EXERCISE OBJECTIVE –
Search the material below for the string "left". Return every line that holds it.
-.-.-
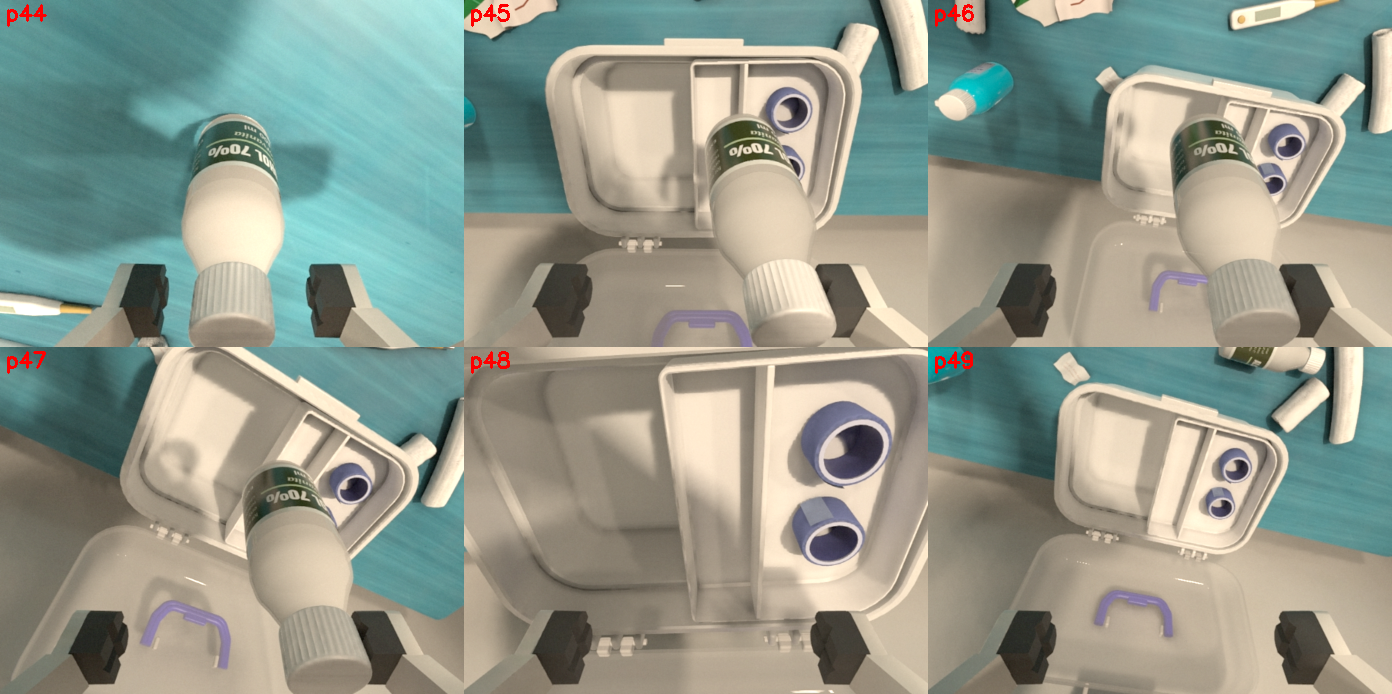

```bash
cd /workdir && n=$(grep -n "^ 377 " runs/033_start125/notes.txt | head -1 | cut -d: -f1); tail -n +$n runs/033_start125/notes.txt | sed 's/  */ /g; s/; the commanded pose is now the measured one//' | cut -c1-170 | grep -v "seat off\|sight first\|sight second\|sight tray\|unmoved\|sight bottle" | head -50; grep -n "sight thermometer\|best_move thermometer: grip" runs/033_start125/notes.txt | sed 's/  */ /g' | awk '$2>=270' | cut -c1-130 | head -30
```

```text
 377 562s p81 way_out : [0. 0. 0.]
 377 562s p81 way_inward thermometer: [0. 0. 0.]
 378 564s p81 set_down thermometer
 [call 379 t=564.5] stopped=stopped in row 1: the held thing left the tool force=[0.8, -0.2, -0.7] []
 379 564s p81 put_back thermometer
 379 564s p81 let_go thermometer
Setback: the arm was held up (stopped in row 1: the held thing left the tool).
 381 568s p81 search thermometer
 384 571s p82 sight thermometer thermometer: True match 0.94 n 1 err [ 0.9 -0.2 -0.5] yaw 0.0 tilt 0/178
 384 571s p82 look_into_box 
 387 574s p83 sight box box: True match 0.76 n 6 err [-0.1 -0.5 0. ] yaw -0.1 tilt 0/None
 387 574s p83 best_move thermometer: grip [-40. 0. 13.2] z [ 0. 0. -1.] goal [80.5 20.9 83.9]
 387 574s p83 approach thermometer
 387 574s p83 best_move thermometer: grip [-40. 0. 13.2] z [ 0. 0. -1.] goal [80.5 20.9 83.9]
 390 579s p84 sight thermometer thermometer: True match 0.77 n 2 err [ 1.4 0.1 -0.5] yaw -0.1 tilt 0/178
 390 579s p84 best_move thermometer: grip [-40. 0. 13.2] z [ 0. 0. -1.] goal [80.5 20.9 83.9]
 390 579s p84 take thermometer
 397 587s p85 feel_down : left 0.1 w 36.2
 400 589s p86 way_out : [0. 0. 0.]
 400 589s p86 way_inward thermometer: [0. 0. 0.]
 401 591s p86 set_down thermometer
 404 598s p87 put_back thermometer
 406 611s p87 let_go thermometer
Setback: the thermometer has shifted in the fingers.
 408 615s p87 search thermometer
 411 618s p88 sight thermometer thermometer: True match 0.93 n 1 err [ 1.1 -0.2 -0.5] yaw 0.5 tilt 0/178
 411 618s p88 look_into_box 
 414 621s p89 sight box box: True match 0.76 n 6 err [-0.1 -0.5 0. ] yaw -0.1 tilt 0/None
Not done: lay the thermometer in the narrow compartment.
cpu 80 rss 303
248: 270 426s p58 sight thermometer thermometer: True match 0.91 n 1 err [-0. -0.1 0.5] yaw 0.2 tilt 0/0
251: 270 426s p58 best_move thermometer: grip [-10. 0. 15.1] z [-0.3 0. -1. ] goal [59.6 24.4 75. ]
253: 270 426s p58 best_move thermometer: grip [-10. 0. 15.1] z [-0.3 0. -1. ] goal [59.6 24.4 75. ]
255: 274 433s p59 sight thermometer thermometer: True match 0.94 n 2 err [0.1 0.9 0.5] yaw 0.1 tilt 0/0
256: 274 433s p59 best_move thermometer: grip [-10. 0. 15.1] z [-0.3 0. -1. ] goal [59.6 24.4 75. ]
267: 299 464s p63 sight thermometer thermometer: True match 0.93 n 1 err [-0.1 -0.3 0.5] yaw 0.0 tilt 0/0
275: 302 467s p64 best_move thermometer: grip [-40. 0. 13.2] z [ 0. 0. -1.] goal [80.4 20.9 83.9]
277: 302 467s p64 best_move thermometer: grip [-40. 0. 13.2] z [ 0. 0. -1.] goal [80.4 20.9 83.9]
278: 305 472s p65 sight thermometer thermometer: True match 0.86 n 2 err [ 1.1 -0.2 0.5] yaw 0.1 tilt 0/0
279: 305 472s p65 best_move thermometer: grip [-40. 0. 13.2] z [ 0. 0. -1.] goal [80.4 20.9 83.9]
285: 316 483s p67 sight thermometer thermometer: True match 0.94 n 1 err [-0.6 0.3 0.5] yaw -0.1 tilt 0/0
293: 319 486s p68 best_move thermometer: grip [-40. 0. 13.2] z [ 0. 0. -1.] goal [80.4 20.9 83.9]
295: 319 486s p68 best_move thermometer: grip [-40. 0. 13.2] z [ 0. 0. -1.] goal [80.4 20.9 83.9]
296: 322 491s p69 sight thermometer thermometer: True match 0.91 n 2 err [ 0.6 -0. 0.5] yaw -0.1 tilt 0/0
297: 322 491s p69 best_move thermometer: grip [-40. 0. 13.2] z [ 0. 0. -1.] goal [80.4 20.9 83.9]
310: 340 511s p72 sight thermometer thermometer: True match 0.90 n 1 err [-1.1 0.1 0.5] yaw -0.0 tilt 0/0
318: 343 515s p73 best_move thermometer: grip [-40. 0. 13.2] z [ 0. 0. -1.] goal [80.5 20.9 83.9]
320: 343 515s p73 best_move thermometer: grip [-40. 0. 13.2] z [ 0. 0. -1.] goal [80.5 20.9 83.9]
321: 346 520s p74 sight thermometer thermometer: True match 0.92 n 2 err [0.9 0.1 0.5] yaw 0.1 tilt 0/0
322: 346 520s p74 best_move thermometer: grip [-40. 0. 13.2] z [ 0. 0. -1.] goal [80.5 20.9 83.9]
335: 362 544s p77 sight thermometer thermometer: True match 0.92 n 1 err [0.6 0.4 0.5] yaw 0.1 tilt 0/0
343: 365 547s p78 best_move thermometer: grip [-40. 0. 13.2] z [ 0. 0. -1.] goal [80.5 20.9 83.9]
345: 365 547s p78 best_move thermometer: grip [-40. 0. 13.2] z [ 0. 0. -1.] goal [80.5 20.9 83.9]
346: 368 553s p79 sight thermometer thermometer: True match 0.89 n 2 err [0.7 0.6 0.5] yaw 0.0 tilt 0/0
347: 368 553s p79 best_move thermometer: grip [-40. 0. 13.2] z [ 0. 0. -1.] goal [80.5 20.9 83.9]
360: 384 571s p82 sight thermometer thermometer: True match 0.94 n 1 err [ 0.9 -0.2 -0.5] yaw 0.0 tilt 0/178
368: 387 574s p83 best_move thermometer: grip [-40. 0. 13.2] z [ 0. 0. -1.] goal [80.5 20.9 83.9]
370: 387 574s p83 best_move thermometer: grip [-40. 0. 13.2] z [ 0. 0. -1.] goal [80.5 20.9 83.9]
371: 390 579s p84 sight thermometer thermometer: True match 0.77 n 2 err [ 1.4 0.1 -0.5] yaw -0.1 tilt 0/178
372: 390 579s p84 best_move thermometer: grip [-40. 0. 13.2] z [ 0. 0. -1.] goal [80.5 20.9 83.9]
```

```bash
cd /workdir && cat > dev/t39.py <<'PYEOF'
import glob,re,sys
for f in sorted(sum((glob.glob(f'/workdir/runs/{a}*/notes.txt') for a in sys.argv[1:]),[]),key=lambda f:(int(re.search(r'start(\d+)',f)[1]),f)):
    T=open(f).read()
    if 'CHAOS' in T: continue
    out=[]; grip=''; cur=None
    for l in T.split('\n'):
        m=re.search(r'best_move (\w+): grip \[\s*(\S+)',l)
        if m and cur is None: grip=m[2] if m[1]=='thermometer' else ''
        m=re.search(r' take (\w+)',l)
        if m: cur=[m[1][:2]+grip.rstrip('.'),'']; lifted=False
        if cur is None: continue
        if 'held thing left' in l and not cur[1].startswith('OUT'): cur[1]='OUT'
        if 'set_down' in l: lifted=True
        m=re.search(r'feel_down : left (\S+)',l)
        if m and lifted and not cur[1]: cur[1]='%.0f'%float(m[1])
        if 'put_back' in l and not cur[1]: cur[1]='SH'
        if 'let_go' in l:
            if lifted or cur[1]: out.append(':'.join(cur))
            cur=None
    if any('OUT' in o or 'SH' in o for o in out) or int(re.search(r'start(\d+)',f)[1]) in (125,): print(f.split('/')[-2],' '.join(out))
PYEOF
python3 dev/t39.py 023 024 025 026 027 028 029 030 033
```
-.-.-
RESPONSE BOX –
 [call 379 t=564.5] stopped=stopped in row 1: the held thing left the tool force=[0.8, -0.2, -0.7] []
Setback: the arm was held up (stopped in row 1: the held thing left the tool).
 397 587s p85 feel_down : left 0.1 w 36.2
        if 'held thing left' in l and not cur[1].startswith('OUT'): cur[1]='OUT'
        m=re.search(r'feel_down : left (\S+)',l)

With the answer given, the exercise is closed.